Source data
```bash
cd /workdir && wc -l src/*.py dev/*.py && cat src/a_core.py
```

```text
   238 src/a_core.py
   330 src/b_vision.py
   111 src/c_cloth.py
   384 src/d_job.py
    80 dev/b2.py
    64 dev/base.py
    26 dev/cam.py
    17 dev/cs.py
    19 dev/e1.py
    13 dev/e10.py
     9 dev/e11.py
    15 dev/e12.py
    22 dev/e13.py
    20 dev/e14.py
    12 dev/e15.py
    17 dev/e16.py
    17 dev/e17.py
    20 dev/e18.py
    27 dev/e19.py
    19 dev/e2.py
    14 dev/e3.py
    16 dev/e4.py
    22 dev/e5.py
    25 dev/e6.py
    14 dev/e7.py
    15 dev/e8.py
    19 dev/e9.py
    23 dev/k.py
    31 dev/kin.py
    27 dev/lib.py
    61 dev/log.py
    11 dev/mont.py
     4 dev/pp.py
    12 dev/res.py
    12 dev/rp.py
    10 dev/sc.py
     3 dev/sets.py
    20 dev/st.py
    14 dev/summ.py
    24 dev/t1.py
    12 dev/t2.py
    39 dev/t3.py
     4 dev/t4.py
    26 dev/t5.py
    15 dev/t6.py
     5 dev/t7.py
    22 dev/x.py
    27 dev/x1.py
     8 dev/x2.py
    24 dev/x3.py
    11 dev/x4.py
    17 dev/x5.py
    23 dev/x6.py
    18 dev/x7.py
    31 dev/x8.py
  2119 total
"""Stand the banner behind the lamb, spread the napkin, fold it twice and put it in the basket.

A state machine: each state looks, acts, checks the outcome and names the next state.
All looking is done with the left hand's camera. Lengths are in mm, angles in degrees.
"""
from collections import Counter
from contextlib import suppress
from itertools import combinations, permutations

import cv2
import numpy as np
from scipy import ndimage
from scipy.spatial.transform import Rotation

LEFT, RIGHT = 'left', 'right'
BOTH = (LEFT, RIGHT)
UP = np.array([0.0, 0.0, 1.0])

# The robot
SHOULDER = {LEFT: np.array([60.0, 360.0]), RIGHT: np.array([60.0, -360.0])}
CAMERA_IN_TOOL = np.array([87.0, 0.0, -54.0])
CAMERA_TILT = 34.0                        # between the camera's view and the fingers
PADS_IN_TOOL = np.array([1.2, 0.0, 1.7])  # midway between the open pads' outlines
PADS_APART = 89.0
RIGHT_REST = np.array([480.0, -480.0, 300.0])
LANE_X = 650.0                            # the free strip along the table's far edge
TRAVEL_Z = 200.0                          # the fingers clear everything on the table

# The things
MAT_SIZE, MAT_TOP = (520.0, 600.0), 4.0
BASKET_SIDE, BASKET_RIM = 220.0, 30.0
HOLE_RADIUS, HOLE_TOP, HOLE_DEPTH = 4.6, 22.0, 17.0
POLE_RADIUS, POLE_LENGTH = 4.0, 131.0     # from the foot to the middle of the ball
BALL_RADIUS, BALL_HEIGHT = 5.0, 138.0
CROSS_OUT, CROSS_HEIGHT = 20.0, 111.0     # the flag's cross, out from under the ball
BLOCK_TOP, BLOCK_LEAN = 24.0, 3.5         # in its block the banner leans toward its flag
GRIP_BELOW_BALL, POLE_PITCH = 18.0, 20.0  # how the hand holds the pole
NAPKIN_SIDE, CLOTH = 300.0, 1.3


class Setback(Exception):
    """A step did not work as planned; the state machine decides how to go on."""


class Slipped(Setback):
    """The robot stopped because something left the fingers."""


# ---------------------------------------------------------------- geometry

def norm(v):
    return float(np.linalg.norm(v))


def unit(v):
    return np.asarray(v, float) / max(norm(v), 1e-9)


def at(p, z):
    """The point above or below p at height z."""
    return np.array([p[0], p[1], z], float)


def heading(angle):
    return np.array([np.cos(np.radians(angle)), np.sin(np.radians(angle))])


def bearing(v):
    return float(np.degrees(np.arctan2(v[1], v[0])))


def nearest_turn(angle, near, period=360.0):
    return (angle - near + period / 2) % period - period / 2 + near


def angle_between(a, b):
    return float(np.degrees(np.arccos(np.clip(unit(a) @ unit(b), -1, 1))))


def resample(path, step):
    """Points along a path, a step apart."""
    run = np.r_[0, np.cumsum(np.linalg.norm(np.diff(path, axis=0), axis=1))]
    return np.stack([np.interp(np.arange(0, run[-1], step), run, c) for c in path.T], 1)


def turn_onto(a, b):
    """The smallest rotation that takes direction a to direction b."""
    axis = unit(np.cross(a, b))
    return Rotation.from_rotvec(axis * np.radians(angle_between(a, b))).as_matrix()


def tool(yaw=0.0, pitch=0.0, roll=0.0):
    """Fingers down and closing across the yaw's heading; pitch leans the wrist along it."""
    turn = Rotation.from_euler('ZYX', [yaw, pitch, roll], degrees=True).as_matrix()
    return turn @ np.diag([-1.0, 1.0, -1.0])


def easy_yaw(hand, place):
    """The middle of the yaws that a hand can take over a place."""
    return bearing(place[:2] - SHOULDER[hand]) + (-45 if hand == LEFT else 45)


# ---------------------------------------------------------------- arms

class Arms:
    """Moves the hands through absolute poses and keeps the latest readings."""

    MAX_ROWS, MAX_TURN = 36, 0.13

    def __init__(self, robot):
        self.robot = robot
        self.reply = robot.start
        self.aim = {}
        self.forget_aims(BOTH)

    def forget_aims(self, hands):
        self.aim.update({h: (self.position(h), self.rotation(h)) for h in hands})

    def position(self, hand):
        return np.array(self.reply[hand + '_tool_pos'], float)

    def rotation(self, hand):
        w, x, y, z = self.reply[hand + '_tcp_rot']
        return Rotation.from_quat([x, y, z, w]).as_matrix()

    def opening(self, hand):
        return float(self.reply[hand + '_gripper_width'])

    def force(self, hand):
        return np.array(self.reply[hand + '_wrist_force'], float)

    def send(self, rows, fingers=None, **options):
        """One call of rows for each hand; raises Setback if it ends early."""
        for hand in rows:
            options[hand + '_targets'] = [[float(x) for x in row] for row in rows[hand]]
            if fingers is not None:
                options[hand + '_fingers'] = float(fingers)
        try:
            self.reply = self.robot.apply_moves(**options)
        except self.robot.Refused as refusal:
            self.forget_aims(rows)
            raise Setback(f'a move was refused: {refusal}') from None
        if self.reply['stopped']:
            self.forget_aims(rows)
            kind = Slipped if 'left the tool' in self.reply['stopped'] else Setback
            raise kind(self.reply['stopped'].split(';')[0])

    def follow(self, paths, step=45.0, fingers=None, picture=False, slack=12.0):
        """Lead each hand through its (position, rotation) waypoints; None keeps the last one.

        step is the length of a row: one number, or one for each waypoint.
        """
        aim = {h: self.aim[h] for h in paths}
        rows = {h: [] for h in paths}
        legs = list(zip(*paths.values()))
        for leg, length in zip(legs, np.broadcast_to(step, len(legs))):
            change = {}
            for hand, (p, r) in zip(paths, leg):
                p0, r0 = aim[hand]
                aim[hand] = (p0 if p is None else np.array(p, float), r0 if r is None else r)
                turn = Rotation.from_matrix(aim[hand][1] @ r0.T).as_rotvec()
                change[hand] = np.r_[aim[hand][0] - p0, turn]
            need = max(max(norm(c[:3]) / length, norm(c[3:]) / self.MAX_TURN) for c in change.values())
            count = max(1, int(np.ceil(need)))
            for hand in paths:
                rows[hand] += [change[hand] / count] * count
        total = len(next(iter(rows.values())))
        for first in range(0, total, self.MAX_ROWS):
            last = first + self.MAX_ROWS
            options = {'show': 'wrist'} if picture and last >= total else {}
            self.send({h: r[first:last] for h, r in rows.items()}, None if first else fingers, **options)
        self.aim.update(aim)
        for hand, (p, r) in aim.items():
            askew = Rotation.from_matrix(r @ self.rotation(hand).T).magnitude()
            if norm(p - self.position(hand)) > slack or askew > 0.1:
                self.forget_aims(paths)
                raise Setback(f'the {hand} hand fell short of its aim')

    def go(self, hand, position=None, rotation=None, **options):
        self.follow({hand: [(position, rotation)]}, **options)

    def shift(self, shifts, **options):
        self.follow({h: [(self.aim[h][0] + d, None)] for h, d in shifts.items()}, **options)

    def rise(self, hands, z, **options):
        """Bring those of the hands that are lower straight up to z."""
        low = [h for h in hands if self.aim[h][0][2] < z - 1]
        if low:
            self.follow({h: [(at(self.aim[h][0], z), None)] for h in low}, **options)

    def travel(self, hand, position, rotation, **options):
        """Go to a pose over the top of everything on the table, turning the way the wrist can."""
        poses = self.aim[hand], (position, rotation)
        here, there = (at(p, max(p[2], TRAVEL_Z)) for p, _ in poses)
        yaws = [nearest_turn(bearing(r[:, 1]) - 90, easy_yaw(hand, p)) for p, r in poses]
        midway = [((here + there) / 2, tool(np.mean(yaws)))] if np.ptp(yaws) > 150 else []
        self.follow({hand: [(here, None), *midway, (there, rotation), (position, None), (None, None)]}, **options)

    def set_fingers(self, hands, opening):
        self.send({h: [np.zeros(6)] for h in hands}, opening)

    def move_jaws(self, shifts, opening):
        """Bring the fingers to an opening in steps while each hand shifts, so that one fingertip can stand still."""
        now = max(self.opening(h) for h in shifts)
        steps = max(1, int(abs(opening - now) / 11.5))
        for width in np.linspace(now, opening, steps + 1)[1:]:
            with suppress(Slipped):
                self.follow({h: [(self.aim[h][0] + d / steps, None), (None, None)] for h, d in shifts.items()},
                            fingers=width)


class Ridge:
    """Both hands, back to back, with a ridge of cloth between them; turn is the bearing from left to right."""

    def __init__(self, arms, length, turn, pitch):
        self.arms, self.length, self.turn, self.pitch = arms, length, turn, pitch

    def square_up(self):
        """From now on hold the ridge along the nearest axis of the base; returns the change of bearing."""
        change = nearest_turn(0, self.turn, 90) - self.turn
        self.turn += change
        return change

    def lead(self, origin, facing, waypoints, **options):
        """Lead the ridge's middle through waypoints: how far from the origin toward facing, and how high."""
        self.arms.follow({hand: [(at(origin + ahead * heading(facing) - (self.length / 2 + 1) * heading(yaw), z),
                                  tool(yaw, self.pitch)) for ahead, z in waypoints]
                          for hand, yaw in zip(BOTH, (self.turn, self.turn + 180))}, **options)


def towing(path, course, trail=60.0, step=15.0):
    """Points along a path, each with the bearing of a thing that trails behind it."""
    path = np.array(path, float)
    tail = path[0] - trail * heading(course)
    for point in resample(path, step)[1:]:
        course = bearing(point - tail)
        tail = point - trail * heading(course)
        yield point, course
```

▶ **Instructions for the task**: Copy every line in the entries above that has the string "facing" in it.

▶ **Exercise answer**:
    def lead(self, origin, facing, waypoints, **options):
        """Lead the ridge's middle through waypoints: how far from the origin toward facing, and how high."""
        self.arms.follow({hand: [(at(origin + ahead * heading(facing) - (self.length / 2 + 1) * heading(yaw), z),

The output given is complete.